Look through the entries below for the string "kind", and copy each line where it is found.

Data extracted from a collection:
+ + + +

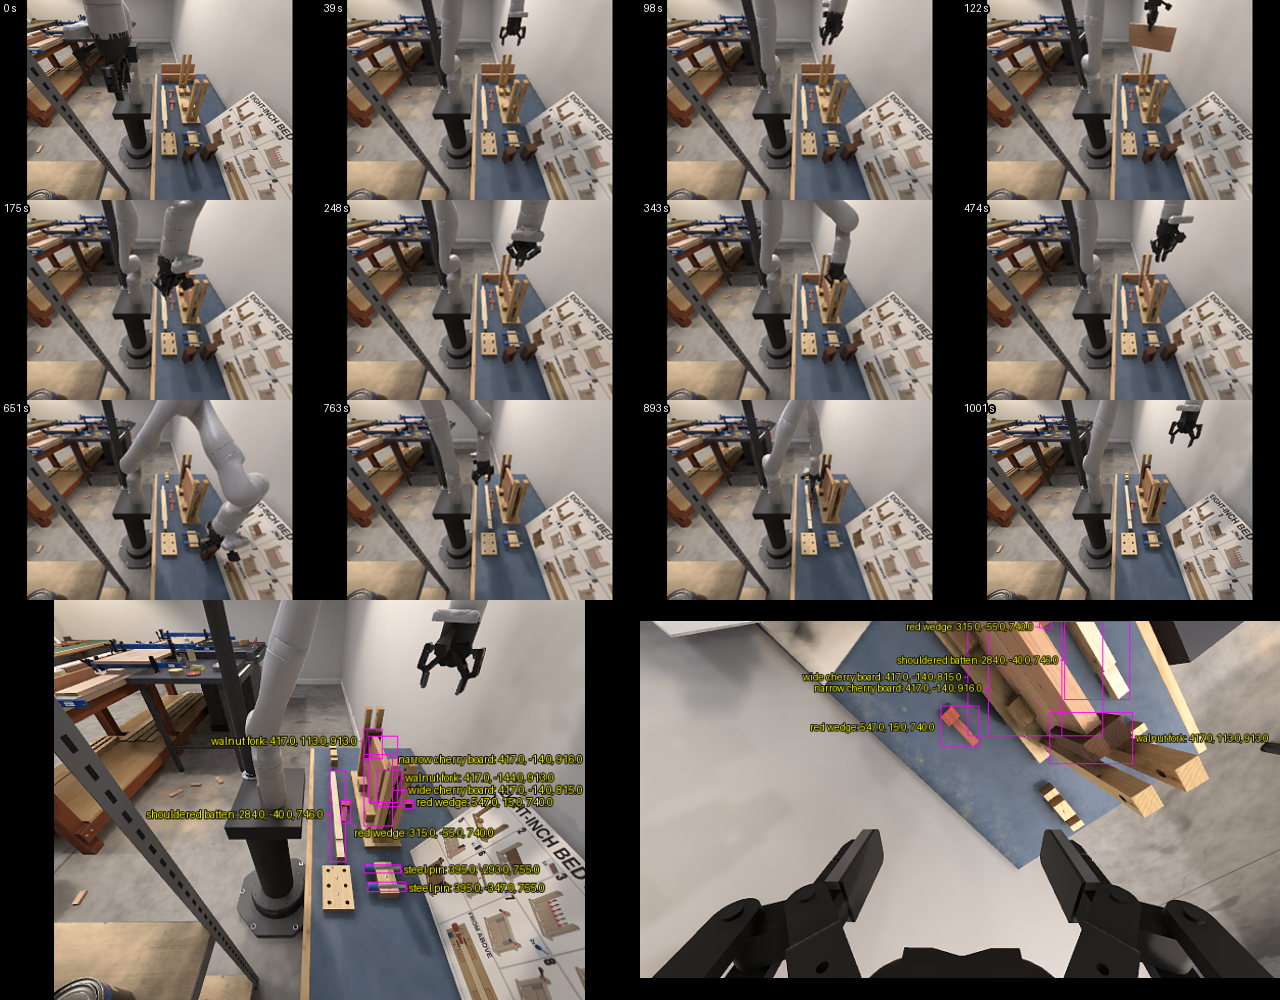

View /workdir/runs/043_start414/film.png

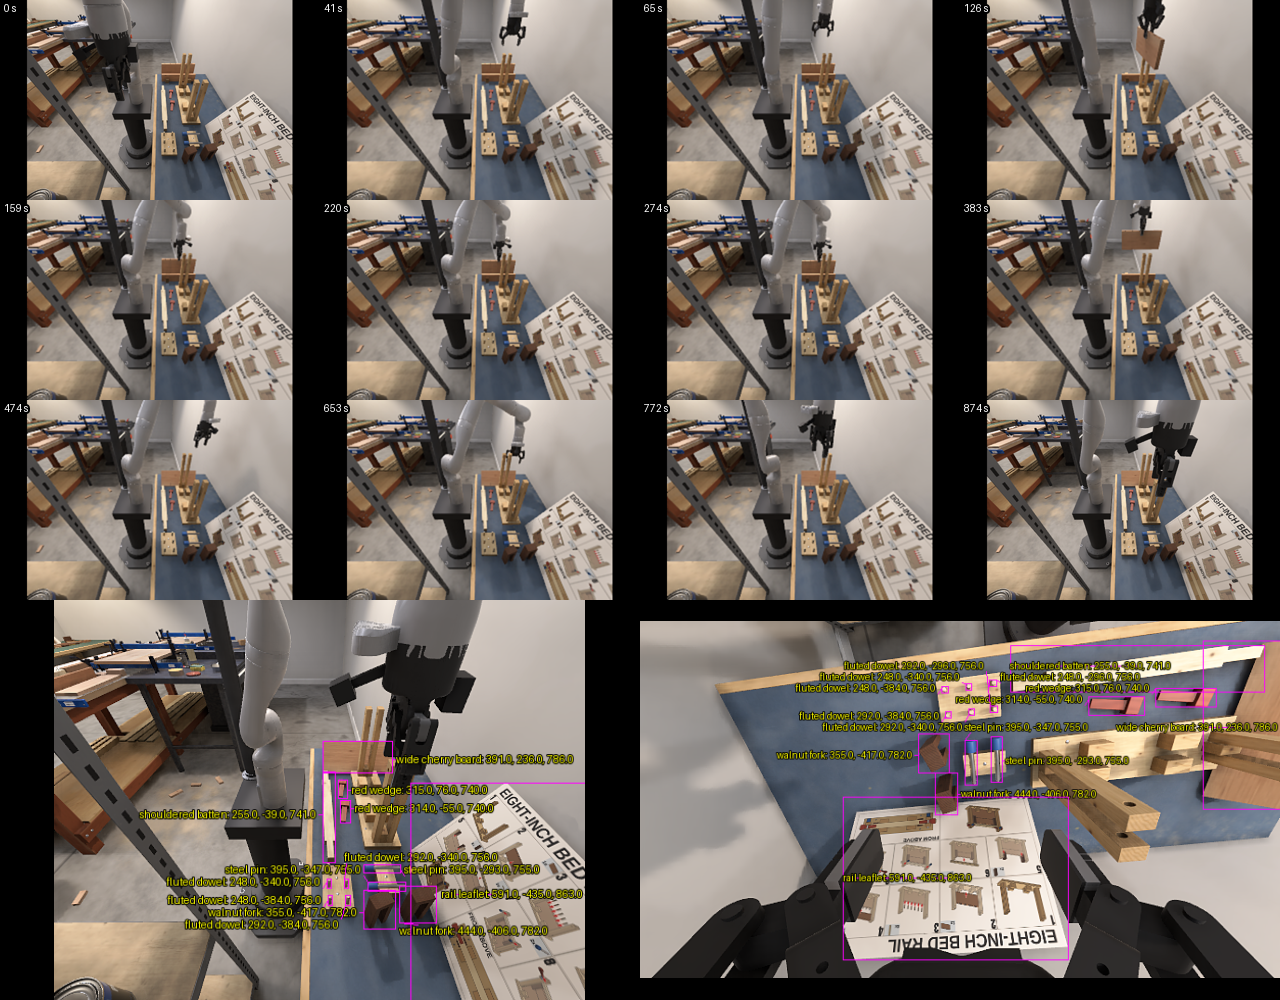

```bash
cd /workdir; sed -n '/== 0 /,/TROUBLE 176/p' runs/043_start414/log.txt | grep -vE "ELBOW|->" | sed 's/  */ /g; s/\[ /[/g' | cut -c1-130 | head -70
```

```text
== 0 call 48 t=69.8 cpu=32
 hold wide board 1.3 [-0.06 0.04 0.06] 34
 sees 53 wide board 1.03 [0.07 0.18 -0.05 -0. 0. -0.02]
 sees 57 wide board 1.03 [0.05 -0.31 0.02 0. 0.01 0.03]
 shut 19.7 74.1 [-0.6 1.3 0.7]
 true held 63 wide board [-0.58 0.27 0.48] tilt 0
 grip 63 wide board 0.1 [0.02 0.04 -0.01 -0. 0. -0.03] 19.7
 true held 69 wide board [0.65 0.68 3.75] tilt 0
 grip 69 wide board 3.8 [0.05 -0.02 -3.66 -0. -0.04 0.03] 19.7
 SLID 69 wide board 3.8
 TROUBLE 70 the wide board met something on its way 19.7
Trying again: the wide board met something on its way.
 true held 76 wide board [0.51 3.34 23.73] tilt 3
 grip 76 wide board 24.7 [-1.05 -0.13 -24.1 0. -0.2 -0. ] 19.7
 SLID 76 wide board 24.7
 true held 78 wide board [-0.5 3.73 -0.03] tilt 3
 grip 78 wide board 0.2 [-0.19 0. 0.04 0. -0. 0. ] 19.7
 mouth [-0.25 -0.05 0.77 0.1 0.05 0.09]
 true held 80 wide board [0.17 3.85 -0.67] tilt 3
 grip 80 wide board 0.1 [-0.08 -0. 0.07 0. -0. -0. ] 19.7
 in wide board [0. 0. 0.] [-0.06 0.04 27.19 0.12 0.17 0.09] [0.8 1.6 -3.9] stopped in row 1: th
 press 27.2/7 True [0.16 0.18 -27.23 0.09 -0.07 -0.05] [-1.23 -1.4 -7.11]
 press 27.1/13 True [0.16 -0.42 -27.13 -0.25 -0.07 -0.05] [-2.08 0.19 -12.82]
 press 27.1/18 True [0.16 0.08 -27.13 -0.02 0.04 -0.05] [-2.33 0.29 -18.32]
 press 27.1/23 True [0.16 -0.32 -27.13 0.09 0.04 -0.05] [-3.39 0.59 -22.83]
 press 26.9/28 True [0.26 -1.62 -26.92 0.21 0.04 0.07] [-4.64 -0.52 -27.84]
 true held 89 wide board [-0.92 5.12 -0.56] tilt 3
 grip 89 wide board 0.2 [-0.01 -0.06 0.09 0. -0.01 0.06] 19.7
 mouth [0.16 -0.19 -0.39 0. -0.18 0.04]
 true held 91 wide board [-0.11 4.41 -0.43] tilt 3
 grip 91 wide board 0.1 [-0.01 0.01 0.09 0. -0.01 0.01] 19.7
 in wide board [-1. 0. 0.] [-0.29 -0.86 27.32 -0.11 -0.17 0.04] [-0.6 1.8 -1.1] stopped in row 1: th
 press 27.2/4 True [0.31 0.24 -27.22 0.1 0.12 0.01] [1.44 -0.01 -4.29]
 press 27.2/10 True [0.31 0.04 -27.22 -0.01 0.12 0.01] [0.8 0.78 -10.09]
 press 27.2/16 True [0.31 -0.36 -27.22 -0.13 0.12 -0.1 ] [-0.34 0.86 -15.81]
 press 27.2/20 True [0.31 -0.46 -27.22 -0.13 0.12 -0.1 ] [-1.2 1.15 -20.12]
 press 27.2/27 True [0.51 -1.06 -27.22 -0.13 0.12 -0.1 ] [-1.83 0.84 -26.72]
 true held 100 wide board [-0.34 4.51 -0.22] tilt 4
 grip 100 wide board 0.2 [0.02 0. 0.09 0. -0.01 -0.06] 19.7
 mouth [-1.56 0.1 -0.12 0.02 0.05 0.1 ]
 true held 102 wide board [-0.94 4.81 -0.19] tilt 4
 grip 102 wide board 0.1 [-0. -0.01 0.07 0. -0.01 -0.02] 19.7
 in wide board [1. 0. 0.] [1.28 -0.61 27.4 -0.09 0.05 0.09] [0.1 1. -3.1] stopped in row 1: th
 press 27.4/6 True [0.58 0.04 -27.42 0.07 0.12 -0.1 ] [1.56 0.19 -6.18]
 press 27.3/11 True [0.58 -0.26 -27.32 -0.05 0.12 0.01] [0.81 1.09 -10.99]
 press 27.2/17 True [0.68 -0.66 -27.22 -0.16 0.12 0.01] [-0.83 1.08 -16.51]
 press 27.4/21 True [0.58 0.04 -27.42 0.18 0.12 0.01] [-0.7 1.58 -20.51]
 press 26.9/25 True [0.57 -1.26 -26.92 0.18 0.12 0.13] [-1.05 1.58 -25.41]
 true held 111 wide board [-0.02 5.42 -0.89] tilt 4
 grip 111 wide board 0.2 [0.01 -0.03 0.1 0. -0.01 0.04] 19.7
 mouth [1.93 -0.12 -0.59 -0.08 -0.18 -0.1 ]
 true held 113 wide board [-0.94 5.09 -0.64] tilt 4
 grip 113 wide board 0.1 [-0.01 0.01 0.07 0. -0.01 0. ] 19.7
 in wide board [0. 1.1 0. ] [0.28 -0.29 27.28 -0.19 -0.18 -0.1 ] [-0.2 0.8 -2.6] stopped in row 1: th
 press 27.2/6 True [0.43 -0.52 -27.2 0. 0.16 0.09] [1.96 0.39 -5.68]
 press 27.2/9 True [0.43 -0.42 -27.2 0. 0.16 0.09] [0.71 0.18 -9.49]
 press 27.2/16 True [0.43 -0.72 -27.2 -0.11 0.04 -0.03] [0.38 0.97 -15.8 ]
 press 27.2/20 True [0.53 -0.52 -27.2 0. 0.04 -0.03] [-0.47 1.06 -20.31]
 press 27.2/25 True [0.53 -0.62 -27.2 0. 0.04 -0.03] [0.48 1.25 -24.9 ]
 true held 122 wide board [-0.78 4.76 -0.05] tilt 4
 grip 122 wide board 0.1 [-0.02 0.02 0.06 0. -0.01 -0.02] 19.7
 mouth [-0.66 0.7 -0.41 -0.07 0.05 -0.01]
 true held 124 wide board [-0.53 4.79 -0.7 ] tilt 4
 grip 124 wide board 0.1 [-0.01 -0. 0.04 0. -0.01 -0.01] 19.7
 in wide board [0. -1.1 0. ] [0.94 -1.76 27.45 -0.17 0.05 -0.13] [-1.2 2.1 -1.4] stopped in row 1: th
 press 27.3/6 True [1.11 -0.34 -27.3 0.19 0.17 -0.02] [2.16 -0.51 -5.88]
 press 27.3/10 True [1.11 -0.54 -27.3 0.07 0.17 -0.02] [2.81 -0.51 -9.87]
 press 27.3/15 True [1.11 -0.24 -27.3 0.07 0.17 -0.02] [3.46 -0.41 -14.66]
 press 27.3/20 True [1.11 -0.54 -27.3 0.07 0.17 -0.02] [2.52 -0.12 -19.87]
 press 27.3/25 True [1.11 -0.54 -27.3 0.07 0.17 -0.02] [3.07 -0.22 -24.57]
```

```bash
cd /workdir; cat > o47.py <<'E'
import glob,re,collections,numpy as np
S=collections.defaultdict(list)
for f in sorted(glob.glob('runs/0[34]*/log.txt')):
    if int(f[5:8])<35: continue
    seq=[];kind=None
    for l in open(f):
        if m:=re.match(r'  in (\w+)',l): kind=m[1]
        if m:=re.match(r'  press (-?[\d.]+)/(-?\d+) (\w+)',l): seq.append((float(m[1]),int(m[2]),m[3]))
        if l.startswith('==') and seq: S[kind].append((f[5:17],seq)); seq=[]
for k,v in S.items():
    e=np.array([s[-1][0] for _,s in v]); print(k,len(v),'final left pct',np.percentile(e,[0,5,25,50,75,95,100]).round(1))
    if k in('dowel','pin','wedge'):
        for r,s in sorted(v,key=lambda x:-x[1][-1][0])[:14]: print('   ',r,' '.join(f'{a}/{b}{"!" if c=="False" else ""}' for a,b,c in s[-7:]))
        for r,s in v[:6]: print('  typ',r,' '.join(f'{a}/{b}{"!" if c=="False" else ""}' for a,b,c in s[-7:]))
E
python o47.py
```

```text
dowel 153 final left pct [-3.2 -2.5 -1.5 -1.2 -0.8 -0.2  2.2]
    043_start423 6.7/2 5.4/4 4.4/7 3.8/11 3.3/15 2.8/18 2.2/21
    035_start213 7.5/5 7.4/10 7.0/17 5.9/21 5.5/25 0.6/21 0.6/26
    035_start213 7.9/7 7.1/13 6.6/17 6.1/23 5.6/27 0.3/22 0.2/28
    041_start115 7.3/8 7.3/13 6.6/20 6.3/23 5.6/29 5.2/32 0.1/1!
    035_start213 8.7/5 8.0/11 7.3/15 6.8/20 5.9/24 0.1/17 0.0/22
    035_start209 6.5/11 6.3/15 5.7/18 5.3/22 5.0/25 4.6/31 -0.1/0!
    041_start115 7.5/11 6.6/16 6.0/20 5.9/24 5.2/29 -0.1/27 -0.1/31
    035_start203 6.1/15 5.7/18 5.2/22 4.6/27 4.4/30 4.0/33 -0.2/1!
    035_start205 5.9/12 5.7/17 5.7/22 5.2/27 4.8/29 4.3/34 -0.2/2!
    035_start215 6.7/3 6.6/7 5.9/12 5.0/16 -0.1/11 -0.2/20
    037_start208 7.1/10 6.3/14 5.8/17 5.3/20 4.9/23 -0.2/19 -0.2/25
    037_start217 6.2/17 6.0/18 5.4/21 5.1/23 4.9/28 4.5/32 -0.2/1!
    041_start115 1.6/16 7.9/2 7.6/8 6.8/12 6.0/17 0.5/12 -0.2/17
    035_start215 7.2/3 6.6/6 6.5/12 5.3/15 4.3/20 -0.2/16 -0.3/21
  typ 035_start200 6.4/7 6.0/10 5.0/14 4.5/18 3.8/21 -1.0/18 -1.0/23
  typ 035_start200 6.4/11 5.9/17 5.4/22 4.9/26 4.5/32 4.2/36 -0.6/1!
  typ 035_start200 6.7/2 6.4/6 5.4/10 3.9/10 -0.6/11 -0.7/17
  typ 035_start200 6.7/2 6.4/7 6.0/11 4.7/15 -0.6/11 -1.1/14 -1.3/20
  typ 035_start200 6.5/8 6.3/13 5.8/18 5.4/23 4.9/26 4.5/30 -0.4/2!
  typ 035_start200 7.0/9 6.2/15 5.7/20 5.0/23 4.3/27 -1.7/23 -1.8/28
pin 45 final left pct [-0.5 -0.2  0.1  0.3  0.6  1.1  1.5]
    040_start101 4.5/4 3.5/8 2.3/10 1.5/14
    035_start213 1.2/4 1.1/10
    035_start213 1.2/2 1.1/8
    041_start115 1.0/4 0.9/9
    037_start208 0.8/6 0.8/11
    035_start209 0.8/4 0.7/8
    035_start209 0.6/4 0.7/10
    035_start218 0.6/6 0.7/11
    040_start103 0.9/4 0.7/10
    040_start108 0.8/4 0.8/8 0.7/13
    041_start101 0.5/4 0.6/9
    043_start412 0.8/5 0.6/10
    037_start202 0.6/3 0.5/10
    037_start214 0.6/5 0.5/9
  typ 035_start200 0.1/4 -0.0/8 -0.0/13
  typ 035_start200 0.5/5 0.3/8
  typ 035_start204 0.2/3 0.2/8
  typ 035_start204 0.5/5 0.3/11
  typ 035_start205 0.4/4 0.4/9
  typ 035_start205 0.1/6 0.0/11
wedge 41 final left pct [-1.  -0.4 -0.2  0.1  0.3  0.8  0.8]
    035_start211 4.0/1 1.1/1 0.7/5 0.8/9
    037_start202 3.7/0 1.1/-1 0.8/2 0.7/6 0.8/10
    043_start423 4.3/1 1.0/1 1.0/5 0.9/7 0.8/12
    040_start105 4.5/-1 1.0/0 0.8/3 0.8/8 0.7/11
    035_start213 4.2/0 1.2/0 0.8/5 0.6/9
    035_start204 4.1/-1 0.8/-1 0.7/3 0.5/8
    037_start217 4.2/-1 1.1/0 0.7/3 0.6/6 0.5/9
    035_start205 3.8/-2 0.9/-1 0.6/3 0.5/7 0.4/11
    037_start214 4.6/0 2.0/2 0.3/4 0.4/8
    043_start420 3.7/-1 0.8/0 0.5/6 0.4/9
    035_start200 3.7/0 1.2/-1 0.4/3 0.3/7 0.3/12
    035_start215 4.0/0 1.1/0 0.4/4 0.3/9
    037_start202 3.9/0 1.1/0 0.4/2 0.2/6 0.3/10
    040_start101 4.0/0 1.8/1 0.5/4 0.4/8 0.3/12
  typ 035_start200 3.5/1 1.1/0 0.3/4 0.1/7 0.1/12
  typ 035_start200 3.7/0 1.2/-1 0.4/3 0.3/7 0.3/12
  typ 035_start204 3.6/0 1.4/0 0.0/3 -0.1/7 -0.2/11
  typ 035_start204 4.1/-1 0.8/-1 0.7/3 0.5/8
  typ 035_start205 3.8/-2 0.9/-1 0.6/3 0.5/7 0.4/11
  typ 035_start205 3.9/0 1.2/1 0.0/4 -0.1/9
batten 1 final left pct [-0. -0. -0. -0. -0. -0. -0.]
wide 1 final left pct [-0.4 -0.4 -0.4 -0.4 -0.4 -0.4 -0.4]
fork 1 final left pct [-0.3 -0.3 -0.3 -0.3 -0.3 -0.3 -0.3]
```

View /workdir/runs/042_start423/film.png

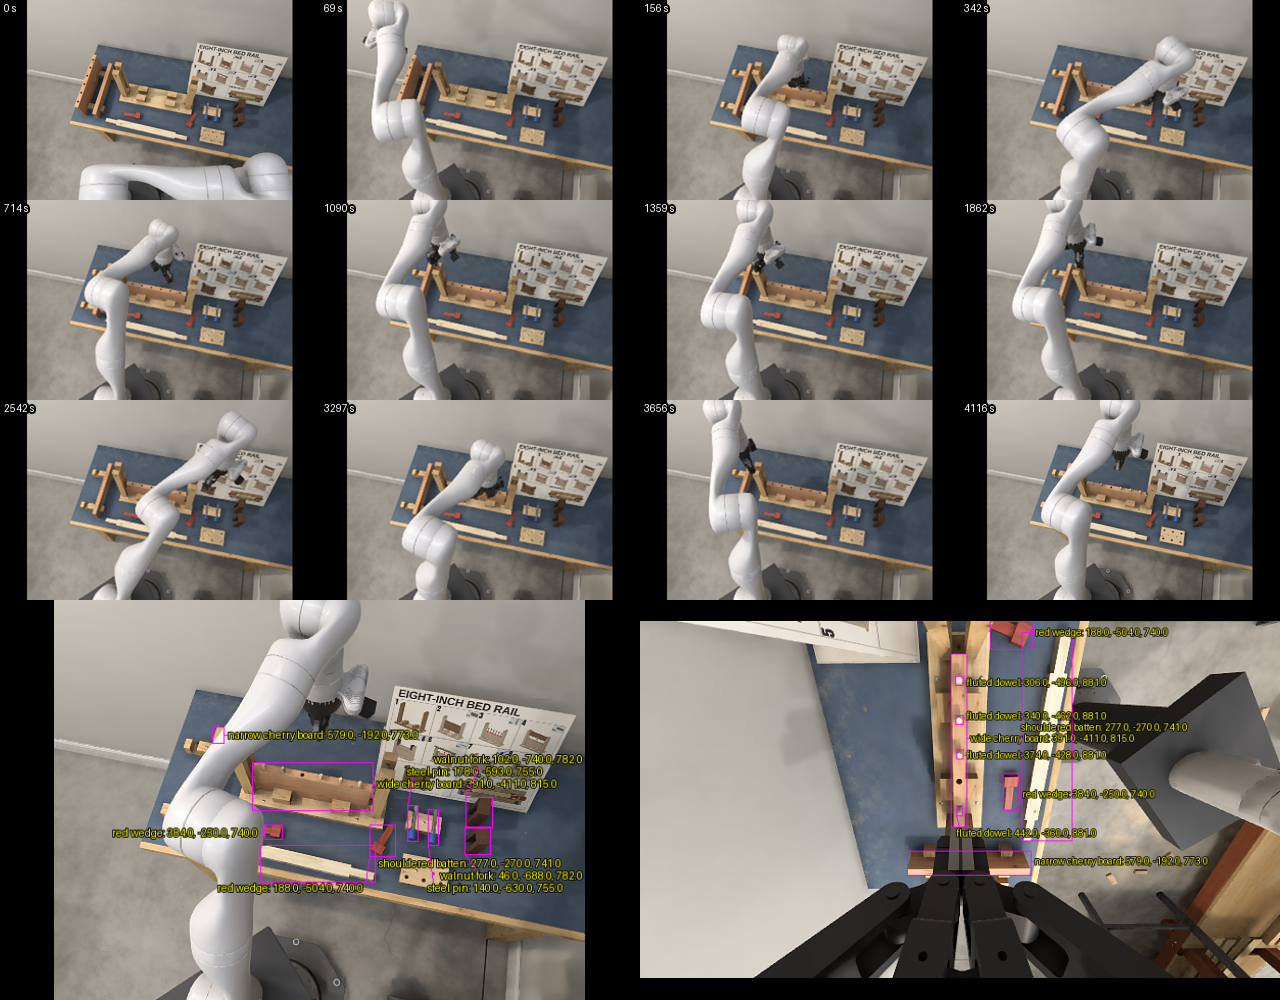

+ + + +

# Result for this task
    seq=[];kind=None
        if m:=re.match(r'  in (\w+)',l): kind=m[1]
        if l.startswith('==') and seq: S[kind].append((f[5:17],seq)); seq=[]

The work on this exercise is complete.